Однако, входя в государев дворец, он уже важно вышагивал, довольный своим величественным видом, который придавали ему и саккос, и мантия. Лишь глубоко-глубоко в душе стонало, прячась, невыполненное, да в руке, переменившей кисть на посох, стоял зуд.
К своему удивленью, Симон нашёл Державного не в постели, а в большом деревянном седалище с круговой спинкою. На Иване была простая чёрная ферязь, серые войлочные сапоги, чёрная скуфейка. На плечах накинут козий опашень. Один из государевых лекарей утверждал, будто тепло козьего меха благоприятствует разбитым кондрашкою. При Иване находились только двое — Волоцкий игумен Иосиф и его племянник, Коломенский епископ Вассиан. Следом за Симоном в светлицу ещё вошёл дьяк Андрей, брат Нила Сорского.
Митрополит сразу понял — речь пойдёт снова о еретиках. А он и думать о них забыл с самого вчерашнего вечера. На Рождественской иконе, стоящей пред мысленным взором Симона, вдруг возник горящий деревянный сруб, который уже построили за стеной на рву.
Поздравив и благословив собравшихся, Симон уселся напротив Державного. Все молча ждали, когда заговорит Иоанн.
— Умру скоро, — первым делом оповестил великий князь. — Может статься, завтра умру. Чую, как движется ко мне новый прострел. Хочу в последний раз испытать вас. Может, не будем жечь?
— Геретиков-то? — отозвался митрополит, пытаясь прогнать с воображаемой иконы горящую клеть.
— Ясное дело, что их, — ответил вместо Державного игумен Иосиф. — Ты, Державный, я вижу, никак противу них не можешь ожесточиться. Мягкодушен ты, государь. Помниши, яко обиделся тогда на «Тайную тайных» про шею? Ножками топтал жидовскую книжку.
— Про шею? — напрягаясь, чтоб вспомнить, спросил Иван.
— Ну да, — улыбнулся Иосиф. — Мол, у кого шея долгая и тонкая, сей есть легоглавый[177] и мягкосердый. А ведь истинно про тебя — и легоглав ты, и мягкосерд. Хочешь сердись, хочешь нет, за прямоту мою.

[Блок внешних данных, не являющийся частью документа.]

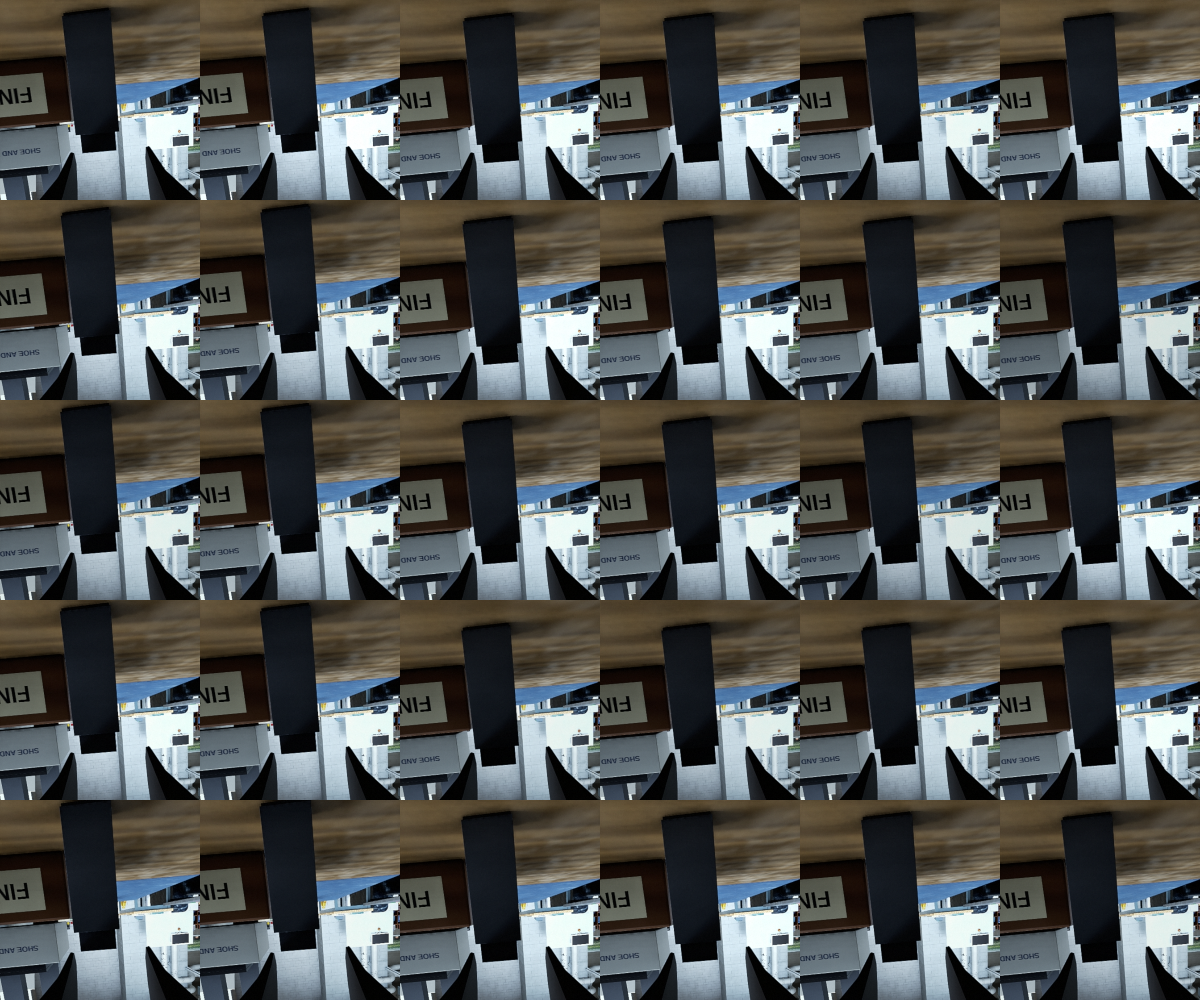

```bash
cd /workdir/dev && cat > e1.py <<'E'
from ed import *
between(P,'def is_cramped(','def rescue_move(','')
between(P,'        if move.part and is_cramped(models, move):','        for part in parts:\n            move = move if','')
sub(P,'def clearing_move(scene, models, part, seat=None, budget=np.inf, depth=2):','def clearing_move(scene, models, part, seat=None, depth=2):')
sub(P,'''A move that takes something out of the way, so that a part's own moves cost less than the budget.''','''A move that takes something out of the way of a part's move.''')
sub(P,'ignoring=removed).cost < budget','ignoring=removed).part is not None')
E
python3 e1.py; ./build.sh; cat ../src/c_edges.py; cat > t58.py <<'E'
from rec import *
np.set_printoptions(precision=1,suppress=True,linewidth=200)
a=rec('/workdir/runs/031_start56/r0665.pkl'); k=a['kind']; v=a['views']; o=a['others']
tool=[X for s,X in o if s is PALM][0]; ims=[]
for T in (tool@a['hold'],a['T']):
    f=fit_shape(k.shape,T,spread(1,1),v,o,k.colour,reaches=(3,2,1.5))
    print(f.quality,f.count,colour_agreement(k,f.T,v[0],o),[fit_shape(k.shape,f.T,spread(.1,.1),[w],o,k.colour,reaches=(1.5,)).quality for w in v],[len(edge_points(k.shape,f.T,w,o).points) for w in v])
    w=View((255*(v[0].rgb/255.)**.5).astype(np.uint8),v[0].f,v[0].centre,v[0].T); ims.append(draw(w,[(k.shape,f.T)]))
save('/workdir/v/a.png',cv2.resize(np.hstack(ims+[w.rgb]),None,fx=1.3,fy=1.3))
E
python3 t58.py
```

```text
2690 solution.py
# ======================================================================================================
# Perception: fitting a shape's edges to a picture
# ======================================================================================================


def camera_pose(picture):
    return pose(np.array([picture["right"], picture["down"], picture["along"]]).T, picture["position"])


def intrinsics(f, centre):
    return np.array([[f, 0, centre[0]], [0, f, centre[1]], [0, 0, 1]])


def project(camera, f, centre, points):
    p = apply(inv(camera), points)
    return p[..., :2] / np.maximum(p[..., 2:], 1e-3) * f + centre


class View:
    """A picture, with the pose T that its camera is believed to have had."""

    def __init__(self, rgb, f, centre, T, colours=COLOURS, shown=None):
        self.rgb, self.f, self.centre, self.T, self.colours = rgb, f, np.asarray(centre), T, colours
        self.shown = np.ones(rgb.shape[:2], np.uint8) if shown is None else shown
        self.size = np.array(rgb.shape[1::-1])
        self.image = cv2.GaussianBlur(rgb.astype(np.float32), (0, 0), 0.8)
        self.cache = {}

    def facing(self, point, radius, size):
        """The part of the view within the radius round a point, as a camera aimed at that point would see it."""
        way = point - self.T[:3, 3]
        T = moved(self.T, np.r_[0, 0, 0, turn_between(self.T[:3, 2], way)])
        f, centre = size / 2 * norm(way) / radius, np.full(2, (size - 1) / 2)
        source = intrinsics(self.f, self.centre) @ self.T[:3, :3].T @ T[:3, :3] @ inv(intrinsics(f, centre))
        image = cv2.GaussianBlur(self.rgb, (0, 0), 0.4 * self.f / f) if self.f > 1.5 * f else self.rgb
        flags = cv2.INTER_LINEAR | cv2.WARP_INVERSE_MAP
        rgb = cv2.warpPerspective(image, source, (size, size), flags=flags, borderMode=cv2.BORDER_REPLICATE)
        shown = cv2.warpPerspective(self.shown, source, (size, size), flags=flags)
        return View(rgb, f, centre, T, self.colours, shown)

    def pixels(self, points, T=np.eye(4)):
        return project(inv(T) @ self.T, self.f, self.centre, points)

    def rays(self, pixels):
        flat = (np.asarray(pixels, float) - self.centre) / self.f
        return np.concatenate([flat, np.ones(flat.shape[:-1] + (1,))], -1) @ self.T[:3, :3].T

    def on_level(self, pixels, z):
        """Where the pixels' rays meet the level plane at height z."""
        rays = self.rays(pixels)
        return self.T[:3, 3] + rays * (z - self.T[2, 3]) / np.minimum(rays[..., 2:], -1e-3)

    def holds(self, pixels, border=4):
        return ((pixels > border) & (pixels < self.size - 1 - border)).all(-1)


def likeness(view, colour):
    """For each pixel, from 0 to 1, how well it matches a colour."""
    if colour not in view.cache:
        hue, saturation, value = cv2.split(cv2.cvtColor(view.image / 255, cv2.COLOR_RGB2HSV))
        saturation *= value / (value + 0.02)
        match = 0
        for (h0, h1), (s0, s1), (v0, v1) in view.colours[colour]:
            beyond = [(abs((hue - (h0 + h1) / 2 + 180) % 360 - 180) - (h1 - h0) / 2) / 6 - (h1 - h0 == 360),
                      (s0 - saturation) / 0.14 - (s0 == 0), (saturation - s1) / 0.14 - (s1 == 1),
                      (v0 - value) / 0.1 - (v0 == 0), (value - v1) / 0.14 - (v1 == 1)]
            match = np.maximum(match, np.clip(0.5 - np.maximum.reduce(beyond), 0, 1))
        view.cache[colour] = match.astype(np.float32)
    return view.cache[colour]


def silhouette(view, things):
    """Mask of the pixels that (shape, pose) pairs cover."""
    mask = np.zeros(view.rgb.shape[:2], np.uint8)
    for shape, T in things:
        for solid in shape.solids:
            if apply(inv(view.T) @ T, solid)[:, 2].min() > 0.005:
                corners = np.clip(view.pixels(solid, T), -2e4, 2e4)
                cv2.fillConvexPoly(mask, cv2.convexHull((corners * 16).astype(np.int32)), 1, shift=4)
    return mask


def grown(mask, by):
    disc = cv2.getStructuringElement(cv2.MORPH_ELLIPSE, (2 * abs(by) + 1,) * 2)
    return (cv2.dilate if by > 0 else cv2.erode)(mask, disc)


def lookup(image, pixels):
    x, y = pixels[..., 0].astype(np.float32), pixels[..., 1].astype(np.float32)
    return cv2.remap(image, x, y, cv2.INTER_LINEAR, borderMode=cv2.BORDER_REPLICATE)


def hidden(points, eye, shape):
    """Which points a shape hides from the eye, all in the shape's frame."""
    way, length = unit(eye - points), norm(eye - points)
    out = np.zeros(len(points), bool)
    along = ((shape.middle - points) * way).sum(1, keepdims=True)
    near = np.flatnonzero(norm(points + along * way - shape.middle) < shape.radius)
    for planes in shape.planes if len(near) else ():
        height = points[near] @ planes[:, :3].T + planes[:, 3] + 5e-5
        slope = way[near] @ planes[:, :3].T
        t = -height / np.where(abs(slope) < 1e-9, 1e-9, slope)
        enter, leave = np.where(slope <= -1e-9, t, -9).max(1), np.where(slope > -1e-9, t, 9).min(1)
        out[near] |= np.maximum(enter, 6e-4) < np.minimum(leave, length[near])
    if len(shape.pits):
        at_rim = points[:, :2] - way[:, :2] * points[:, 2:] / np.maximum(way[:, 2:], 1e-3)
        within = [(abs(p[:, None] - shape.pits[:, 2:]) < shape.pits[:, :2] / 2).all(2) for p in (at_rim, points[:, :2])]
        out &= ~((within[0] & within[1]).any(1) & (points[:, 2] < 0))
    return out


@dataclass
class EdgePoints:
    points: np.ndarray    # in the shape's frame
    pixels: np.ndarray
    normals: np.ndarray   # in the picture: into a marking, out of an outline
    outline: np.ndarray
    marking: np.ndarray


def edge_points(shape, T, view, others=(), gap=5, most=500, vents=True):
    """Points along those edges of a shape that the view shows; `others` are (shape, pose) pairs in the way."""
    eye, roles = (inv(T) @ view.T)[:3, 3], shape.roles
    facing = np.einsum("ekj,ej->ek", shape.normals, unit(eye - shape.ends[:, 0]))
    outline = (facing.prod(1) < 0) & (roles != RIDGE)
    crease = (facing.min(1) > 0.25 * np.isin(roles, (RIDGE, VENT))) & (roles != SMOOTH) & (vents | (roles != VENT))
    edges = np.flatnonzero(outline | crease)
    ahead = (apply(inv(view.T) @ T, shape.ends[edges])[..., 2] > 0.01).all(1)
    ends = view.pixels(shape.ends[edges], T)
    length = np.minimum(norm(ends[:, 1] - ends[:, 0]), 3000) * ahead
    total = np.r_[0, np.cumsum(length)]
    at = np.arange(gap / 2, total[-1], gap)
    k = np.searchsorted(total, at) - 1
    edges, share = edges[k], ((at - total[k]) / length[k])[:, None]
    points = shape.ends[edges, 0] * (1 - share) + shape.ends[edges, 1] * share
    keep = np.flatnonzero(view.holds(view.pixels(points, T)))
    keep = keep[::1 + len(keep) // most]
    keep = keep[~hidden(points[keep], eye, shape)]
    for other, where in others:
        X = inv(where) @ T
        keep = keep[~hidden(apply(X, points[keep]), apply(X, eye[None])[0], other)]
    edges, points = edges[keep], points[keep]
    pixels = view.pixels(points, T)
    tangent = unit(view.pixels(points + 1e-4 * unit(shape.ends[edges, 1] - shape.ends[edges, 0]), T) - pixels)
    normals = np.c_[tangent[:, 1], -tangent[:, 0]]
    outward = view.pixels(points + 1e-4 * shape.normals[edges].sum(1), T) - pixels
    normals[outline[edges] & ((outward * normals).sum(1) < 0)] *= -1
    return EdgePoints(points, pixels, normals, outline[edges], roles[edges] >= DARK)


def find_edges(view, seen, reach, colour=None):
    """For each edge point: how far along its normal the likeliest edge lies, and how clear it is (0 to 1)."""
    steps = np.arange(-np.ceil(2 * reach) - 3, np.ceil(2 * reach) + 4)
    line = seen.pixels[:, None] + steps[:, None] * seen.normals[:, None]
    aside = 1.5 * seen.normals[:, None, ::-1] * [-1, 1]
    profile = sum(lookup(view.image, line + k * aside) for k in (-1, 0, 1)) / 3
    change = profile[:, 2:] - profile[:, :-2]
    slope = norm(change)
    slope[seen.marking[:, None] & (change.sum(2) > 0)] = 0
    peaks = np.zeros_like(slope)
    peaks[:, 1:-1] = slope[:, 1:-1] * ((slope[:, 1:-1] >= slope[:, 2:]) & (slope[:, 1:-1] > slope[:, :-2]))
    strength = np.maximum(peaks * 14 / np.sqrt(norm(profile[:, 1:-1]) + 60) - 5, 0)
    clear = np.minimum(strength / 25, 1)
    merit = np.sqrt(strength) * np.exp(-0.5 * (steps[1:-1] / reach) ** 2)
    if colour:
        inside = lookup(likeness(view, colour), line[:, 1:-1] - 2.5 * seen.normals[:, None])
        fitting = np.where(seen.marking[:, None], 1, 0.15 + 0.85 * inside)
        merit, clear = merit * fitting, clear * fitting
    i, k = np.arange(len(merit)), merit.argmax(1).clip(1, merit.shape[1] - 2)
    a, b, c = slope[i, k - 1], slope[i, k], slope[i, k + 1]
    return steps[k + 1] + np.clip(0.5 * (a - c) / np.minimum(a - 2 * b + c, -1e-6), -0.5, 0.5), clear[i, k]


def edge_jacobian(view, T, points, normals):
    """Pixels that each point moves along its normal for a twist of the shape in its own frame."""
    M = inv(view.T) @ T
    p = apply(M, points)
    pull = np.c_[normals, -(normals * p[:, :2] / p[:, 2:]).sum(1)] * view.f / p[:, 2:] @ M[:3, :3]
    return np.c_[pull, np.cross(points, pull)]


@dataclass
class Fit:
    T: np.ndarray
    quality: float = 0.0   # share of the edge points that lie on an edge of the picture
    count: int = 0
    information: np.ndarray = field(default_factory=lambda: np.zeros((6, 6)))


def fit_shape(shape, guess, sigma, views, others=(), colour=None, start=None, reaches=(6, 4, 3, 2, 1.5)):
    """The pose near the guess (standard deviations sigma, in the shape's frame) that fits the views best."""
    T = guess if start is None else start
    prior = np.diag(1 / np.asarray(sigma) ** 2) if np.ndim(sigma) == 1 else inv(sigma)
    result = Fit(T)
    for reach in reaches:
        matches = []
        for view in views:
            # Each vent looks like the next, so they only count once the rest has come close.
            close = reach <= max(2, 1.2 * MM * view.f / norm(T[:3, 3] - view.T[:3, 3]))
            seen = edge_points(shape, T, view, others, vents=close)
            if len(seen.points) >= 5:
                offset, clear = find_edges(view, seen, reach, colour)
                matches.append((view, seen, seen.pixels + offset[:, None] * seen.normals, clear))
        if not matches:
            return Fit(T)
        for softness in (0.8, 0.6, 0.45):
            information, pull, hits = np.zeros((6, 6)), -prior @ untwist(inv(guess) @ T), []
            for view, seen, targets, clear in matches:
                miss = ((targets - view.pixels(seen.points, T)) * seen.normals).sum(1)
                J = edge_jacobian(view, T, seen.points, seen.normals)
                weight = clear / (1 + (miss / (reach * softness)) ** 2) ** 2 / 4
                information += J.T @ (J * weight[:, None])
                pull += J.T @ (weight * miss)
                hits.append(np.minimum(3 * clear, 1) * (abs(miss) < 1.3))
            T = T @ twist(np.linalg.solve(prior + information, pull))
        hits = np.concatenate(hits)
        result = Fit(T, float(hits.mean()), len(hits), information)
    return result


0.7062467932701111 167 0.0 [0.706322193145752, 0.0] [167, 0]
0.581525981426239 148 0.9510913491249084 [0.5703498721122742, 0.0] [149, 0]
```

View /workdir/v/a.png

Митрополит тоже усмехнулся. Он знал, что Державный никогда не прогневается на Иосифа за его прямоту. Той прямотой Иосиф и любезен ему был всегда.
При топтании государем русского списка знаменитой книги Моисея Маймонида, обнаруженного у еретика Коноплева, а потом и у Волка Курицына, Симон лично присутствовал. Много было в той книге богопротивного, но Державного более всего разозлила заключённая в «Тайной тайных» премудрость парсунная о том, как по внешним чертам распознавать черты и свойства душевные. Маймонид, к примеру, учит, что у кого волосы мягкие, тот мало умён, у кого брови густые, тот ленив, у кого лицо вытянутое, долгое, тот бесстыдник. А у Ивана Васильевича как раз и власы мягкие, и брови густые, и долголикий он. Помнится, он всё стерпел, но когда про его тонкую и длинную шею было сказано, что она есть признак легоглавости, тут государь не выдержал и потоптал сочинение, которое само-то отличается и малоумием, и легоглавостью.
— Да за одно токмо чрезмерное распространение лживой геврейской премудрости надобно жечь в деревянных клетках, — резко произнёс Симон, сердясь, что никак не исчезает из его мысленного видения иконы горящий сруб. — Сколько же там препакостного было нами прочитано! Как припомню, что в дрожалку[178] для пущей её студенистости следует немного мочи подпустить... тьфу!
— Да это ж Федька Курицын для дураков сам сочинил «Премудрость стряпчую», а выдавал за переложение с жидовского, — смеясь, махнул рукой епископ Вассиан. — Жиды и холодца-то, поди, не варят.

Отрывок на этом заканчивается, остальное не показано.